Memories of a Murderer: The Nilsen Tapes | Official Trailer | Netflix

Jul 26, 2021 21:45

image Click to view

Britain’s most notorious serial killer, Dennis Nilsen, confessed to killing 15 people in 1983. Over a five-year period, he picked up vulnerable young men, lured them back to his home and strangled them, before disposing of their bodies under the floorboards ( Read more... )

netflix, true crime, film - documentary

Leave a comment

yankeesarelove July 26 2021, 20:11:15 UTC
it's so wild to me that someone could kill one person.. and then continue doing it. like how insanely messed up are their brains??

Reply

near_dark July 26 2021, 20:26:42 UTC
Usually pretty fucked up, pretty sure the majority of serial killers either had some real garbage fire childhoods or suffered some kind of brain injury at some point, like a large majority of them had one or the other or both.

Reply

marywebgirl July 26 2021, 20:50:31 UTC
Learning about the Green River Killer was pretty staggering.

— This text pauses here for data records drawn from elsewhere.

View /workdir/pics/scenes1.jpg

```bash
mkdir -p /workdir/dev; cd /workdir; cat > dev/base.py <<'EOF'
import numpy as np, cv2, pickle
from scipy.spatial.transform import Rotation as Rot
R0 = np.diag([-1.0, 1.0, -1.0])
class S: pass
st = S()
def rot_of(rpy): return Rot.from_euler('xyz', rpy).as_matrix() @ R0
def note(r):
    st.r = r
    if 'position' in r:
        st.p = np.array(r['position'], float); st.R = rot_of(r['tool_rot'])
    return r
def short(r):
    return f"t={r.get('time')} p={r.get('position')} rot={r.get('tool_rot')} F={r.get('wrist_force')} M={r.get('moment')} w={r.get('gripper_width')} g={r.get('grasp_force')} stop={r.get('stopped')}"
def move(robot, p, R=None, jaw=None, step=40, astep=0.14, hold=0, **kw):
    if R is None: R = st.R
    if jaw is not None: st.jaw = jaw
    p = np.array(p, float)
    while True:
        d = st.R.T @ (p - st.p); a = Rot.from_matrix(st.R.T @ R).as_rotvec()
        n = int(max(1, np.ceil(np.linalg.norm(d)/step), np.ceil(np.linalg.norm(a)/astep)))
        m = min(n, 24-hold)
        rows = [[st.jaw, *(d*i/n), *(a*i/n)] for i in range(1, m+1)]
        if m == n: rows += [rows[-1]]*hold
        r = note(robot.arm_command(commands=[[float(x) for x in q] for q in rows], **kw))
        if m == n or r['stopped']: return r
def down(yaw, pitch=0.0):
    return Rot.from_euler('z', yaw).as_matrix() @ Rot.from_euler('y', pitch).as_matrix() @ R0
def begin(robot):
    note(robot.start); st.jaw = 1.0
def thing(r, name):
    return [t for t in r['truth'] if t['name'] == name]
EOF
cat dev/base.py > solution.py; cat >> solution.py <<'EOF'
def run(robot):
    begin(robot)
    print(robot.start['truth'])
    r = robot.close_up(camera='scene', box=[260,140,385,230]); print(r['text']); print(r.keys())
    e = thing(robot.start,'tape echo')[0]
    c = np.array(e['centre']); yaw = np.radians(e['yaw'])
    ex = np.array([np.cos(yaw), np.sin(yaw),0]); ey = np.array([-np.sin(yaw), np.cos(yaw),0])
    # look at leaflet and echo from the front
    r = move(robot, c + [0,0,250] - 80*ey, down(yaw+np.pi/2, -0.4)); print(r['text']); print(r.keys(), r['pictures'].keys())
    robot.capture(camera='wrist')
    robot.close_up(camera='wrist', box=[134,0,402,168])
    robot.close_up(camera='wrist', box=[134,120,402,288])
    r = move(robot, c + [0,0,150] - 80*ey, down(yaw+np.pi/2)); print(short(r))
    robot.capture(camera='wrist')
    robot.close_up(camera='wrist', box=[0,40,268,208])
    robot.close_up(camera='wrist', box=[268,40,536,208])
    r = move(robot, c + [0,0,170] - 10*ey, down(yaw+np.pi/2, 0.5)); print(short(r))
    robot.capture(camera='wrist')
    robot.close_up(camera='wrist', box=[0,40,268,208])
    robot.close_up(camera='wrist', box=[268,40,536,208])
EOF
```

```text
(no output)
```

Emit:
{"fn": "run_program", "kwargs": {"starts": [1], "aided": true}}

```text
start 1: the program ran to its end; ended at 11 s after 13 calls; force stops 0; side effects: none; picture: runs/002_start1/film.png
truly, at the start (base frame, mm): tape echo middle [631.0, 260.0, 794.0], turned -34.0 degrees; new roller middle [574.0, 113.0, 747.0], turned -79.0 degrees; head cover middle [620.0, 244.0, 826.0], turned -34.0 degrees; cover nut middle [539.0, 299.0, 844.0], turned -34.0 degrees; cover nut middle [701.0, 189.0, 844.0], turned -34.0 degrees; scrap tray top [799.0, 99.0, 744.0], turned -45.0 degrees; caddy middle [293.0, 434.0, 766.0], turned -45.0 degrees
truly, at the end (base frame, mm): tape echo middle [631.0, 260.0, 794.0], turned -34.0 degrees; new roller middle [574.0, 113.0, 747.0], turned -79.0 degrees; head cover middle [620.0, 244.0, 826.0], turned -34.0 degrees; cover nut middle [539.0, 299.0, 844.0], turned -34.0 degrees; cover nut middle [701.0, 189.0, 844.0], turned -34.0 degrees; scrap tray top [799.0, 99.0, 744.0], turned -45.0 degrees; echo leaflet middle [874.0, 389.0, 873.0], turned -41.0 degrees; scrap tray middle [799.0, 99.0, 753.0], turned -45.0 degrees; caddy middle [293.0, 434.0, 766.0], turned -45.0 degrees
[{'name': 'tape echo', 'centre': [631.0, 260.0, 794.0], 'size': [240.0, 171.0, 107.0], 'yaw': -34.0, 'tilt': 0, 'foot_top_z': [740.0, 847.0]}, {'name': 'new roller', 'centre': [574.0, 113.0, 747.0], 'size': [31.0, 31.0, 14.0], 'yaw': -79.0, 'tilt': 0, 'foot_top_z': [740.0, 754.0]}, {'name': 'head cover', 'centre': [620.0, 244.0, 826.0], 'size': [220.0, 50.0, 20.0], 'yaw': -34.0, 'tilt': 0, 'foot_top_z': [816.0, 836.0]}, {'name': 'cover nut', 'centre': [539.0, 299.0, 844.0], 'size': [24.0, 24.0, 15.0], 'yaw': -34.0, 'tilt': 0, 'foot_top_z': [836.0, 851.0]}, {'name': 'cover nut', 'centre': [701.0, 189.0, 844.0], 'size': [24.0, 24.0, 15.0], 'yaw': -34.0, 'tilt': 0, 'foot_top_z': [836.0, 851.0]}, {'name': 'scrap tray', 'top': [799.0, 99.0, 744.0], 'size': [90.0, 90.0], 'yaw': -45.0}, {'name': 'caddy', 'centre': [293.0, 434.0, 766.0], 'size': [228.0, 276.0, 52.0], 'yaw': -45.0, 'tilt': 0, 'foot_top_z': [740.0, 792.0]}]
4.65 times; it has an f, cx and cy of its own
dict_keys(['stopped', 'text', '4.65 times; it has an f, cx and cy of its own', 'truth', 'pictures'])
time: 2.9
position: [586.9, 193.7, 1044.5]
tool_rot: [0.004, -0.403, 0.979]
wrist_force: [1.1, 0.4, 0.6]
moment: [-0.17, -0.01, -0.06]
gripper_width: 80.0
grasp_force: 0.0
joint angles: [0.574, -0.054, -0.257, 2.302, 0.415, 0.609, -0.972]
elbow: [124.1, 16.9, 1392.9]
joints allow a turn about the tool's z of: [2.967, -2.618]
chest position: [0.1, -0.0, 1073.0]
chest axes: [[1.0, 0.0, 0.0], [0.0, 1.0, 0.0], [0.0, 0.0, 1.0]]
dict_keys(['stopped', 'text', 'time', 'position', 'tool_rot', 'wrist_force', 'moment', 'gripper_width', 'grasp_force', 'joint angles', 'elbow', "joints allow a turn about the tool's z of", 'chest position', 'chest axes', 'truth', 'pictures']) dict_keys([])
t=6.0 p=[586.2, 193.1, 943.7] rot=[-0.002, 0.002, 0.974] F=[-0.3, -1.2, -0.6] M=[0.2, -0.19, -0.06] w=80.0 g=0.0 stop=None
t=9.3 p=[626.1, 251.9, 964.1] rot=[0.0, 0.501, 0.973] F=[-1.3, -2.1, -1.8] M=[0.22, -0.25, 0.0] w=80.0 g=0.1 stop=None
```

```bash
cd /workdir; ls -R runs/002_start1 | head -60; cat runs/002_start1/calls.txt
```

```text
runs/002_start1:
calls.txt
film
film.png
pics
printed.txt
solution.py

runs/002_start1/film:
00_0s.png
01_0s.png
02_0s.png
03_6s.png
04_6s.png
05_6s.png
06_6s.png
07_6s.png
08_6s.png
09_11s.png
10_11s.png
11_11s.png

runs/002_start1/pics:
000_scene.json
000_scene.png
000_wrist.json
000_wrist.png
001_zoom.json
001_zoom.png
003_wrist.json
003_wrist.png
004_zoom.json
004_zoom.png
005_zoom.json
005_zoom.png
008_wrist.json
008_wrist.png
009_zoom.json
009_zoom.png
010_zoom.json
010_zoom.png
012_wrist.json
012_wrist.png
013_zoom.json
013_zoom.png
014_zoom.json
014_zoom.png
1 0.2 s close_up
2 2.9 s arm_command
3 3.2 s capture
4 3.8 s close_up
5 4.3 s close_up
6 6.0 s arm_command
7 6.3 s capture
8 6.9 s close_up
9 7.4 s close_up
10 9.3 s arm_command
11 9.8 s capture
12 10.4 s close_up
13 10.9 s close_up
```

He literally doesn’t know how many women he killed because there were so many, and he debated killing his own son because he thought the kid might have seen too much.

Reply

ahkna July 26 2021, 21:13:35 UTC
Serial killers usually build to killing people, constantly desensitizing themselves to violence, depravity, and death.

I'm so puzzled by men who seem perfectly normal, they're 'good' husbands and fathers, regular healthy backgrounds, well-respected, then suddenly they murder their wife (and possibly kids) and go on with their lives. They go on tv and plead for her to come home, give interviews where they sob and cry, all the 'normal people' things. If they get away with it, they just move on to a new wife.

This is a weekly, daily occurrence all over the world and I just don't understand.

Reply

rubyboots July 26 2021, 21:15:07 UTC
Chris Watts still just blows my mind

Reply

ahkna July 26 2021, 21:19:52 UTC
That's just it, he's not unique. He's just a clear example with a lot of evidence.

Reply

yankeesarelove July 26 2021, 21:33:54 UTC
exactly- he literally drove his daughters 45 minutes away and still killed them. how did nothing click in that drive to stop him??

Reply

starsaregas July 27 2021, 05:53:03 UTC
And he said that when he put them to bed that night, he thought about how it was going to be the last time that he put them to bed. I can't even wrap my mind around that.

Reply

numara July 26 2021, 22:31:39 UTC
i just listened to a podcast episode on karl karlsen, and serial killers basically just live on a different plane of existence tbh. they're so wrapped up in their own narcissism and the need to be in control (especially if the violence is something that they get off on sexually) it overrules everything.